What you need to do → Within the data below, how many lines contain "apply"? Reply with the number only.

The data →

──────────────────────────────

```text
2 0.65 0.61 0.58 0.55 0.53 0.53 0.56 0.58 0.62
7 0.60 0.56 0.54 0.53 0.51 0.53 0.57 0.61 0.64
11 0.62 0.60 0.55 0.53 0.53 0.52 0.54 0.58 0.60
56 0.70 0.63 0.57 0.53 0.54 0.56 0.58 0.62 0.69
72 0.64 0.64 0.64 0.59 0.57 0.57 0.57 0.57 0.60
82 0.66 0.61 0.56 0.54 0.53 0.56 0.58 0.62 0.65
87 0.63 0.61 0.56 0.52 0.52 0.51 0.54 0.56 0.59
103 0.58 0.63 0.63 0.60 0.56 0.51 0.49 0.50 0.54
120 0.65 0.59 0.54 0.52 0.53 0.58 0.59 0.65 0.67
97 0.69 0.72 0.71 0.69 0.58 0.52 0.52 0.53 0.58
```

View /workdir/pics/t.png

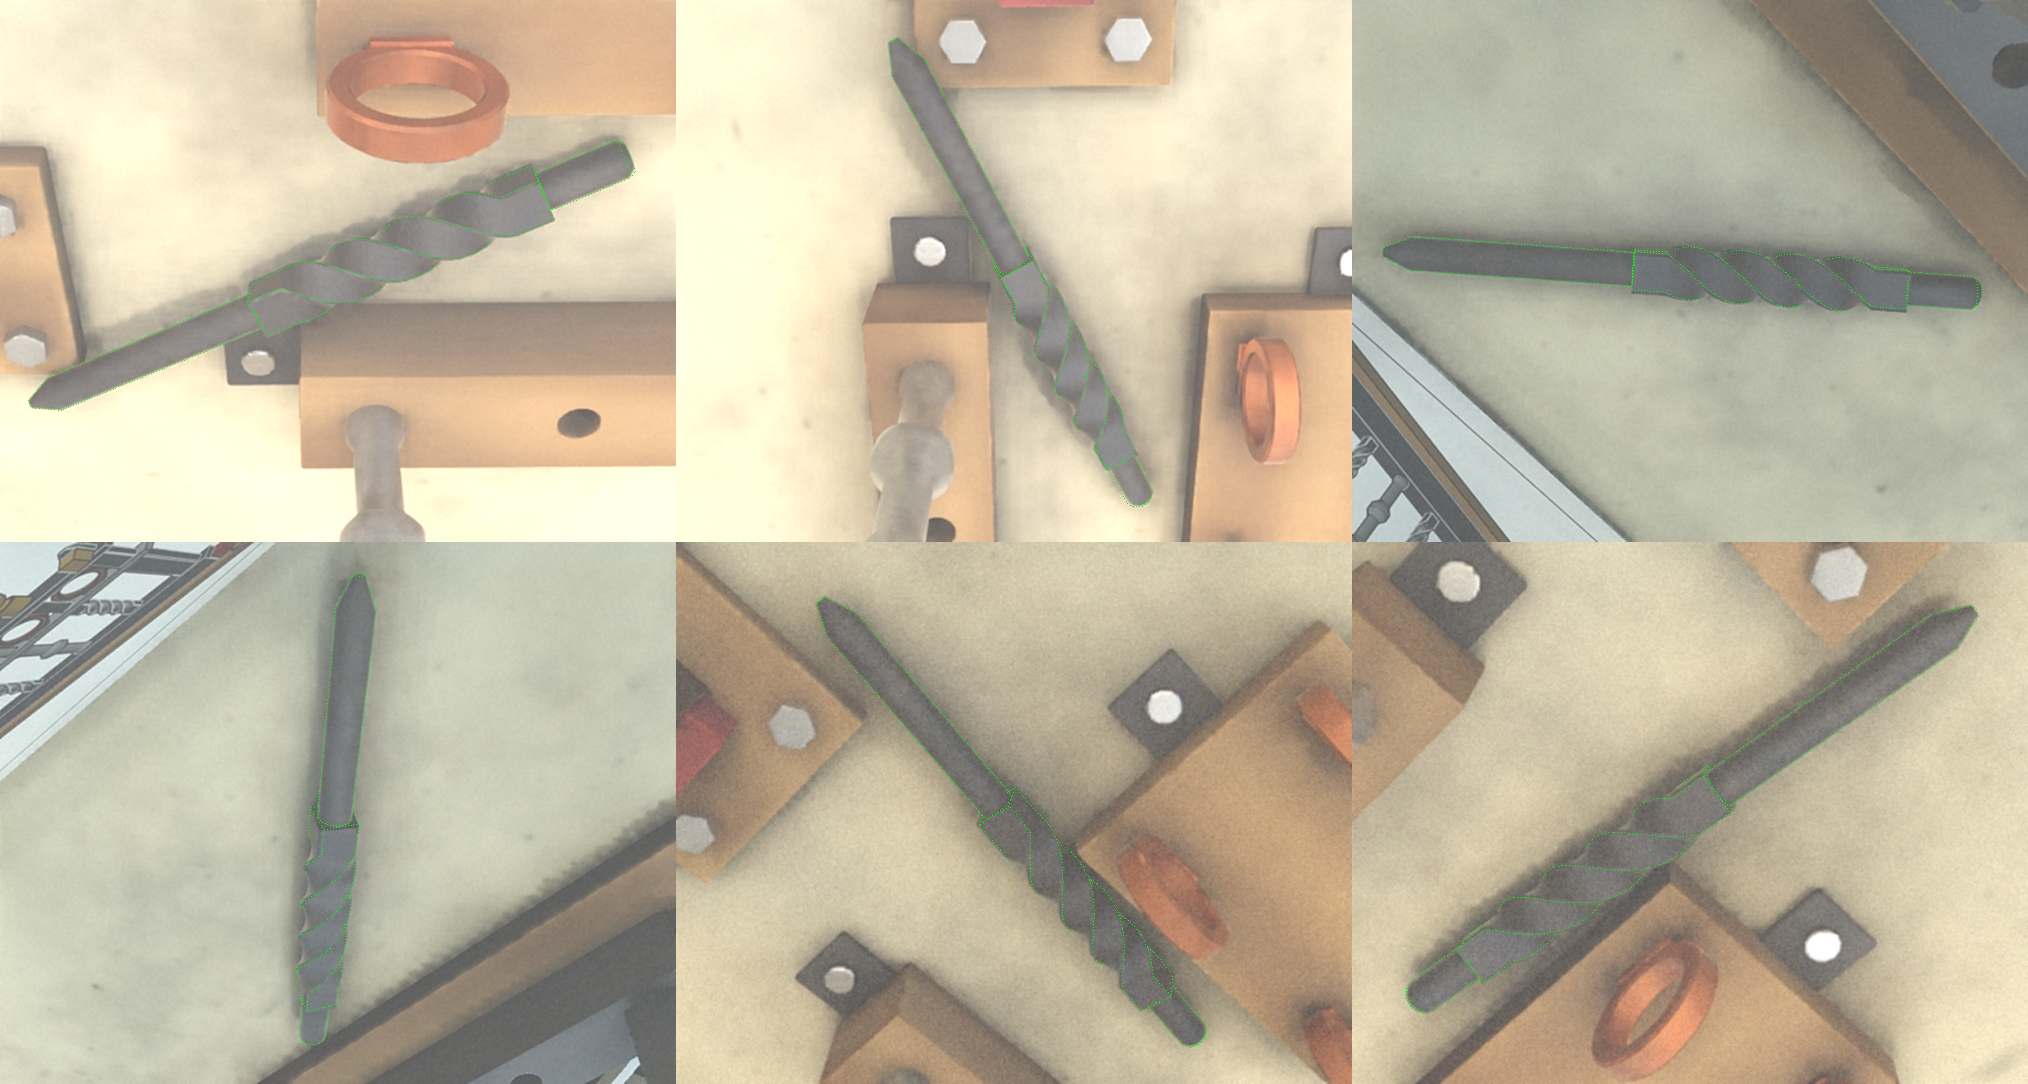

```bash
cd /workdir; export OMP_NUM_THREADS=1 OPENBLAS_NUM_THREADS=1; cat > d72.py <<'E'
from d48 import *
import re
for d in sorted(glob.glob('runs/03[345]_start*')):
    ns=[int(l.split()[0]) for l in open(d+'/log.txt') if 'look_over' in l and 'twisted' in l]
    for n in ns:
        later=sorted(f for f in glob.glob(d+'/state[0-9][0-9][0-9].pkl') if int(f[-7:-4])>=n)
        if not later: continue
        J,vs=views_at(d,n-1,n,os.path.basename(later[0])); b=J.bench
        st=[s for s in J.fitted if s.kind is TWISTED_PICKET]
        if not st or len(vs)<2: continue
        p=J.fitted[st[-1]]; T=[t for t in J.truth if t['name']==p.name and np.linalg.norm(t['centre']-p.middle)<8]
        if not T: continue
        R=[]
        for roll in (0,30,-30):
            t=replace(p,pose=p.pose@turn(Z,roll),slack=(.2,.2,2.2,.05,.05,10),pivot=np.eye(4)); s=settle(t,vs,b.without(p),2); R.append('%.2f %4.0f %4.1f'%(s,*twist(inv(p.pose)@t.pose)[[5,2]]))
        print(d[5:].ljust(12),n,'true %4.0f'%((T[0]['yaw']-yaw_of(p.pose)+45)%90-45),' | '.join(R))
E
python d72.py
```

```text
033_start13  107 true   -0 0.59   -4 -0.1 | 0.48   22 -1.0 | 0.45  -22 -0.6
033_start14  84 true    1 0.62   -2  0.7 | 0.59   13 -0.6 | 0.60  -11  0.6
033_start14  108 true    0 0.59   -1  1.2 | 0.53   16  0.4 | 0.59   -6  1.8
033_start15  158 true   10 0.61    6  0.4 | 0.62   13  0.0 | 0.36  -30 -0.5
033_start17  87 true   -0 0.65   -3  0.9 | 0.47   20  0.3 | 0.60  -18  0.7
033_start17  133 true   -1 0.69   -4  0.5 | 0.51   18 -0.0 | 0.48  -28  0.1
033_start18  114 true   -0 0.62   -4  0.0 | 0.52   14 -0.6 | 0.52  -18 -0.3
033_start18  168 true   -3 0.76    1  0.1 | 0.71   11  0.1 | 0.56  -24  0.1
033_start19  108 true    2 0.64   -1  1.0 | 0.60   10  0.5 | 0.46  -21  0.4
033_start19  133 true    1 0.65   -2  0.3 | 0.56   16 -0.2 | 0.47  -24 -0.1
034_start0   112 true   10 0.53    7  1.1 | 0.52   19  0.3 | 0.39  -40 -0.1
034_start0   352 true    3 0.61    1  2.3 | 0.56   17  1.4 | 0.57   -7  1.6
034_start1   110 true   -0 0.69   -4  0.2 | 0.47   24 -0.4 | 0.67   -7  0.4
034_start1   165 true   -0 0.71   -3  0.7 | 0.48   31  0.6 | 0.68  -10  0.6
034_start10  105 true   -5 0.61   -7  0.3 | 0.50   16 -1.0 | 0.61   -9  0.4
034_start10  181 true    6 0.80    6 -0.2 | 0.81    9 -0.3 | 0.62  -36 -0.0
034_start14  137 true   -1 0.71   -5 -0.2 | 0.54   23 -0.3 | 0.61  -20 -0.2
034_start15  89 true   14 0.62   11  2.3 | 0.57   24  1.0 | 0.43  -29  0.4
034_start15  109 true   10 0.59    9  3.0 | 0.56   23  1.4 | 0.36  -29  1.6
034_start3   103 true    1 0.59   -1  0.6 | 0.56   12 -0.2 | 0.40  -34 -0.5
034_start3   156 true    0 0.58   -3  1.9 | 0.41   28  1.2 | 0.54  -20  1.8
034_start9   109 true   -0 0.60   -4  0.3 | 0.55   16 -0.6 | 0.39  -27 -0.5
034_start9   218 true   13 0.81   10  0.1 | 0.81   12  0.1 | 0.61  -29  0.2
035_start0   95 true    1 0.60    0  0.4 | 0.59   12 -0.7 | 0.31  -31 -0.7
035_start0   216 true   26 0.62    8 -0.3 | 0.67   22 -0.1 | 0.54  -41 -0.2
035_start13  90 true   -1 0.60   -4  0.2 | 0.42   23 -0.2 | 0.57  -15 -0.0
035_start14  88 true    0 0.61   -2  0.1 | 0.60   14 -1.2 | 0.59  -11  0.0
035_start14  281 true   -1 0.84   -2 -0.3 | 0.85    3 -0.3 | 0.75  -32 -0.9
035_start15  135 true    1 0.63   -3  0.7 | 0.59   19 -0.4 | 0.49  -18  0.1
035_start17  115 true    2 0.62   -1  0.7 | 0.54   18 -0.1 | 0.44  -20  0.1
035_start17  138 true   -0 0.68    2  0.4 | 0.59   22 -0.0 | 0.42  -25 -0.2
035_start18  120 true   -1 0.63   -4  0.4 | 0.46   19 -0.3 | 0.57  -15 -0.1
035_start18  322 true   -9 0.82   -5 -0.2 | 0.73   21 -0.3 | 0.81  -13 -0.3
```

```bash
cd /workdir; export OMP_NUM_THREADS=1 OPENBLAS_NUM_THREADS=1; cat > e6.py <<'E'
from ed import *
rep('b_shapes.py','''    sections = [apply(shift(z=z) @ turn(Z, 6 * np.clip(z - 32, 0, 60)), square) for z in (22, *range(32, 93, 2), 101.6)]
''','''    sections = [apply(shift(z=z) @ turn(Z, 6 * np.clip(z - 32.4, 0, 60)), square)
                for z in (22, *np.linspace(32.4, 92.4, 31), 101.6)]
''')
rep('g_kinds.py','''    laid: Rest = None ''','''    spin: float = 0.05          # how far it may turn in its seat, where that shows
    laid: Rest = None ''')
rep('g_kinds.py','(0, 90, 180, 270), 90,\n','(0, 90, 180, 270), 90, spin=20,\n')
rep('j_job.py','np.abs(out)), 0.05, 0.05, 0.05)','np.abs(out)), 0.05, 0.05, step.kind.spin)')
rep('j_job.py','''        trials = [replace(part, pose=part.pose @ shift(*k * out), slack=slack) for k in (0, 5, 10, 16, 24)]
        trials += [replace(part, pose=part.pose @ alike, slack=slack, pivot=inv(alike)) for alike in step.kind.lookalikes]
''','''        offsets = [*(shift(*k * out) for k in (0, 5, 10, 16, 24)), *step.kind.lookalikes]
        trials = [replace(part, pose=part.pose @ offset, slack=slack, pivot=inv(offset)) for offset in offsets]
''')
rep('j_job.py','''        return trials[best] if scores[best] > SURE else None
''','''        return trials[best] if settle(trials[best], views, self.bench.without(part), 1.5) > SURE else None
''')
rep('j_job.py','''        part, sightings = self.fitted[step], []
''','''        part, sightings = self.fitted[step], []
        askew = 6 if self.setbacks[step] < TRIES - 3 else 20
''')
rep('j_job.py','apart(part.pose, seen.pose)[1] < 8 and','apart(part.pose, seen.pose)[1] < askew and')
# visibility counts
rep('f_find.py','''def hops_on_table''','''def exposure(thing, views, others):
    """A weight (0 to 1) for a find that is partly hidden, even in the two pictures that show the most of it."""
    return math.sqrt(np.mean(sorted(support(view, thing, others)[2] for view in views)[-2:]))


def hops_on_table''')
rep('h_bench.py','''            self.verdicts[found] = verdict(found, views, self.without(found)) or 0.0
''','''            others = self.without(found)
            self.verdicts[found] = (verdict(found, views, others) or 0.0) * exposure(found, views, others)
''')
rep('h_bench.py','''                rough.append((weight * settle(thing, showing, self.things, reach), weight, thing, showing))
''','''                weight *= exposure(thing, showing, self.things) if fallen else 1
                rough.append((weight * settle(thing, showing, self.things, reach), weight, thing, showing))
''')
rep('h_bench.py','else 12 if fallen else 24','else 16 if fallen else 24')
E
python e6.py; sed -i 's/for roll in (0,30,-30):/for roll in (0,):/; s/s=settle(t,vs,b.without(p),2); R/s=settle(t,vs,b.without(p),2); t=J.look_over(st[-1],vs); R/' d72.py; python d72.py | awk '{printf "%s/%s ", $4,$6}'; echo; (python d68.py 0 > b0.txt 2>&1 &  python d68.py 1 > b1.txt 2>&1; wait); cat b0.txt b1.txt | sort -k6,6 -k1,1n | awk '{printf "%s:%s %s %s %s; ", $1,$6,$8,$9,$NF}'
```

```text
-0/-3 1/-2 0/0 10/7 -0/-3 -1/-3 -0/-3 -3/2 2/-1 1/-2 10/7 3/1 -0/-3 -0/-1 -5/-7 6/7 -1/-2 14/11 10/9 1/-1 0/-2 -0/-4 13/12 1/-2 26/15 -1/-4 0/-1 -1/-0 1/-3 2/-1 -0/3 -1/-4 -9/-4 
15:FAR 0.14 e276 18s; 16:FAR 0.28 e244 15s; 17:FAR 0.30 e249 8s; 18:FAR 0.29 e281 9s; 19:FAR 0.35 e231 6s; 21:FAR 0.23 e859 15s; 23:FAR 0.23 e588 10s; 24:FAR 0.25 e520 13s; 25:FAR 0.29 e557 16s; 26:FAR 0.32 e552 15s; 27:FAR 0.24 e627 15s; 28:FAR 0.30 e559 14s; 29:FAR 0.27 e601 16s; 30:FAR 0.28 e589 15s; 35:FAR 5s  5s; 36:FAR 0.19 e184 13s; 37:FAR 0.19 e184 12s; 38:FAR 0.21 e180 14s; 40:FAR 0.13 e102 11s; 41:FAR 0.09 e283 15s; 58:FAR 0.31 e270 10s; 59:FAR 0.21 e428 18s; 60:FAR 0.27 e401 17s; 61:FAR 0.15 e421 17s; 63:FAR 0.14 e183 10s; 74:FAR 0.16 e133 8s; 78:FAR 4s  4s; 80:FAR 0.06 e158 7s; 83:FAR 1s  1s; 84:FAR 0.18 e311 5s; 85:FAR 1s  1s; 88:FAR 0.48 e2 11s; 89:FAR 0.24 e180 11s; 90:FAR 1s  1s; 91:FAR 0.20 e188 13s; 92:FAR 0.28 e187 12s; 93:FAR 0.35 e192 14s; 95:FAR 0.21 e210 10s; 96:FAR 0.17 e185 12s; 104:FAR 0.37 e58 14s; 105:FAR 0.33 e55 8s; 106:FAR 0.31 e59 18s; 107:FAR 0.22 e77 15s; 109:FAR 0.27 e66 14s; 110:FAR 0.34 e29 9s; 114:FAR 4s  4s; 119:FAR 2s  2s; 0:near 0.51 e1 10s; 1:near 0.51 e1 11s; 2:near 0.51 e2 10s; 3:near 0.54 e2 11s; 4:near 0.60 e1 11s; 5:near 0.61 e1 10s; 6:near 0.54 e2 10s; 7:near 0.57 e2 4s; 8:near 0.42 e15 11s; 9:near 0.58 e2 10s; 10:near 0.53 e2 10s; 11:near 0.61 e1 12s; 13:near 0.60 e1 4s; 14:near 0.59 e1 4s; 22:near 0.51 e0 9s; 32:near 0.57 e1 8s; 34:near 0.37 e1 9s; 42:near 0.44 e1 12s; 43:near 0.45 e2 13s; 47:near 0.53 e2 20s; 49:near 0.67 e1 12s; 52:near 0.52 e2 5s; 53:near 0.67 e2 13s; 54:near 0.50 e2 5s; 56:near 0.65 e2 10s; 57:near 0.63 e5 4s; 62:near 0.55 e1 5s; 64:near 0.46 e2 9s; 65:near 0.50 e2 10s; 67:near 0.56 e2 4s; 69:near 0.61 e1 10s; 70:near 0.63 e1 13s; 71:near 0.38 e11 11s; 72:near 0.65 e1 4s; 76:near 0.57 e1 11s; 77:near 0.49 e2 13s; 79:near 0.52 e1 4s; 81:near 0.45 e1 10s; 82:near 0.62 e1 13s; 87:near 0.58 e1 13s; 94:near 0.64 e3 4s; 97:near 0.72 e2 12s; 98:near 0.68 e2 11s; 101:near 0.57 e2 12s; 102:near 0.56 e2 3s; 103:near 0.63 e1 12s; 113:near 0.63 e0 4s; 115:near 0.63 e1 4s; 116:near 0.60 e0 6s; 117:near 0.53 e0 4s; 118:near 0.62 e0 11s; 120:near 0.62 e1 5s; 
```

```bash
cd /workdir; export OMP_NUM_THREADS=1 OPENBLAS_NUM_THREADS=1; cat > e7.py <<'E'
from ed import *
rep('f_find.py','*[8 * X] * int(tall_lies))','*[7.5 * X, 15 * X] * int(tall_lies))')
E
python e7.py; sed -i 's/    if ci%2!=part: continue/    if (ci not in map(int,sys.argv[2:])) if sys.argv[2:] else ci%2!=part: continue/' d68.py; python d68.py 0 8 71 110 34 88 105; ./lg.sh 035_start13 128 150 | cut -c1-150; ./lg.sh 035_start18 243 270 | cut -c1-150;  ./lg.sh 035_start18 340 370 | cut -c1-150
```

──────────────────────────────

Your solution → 2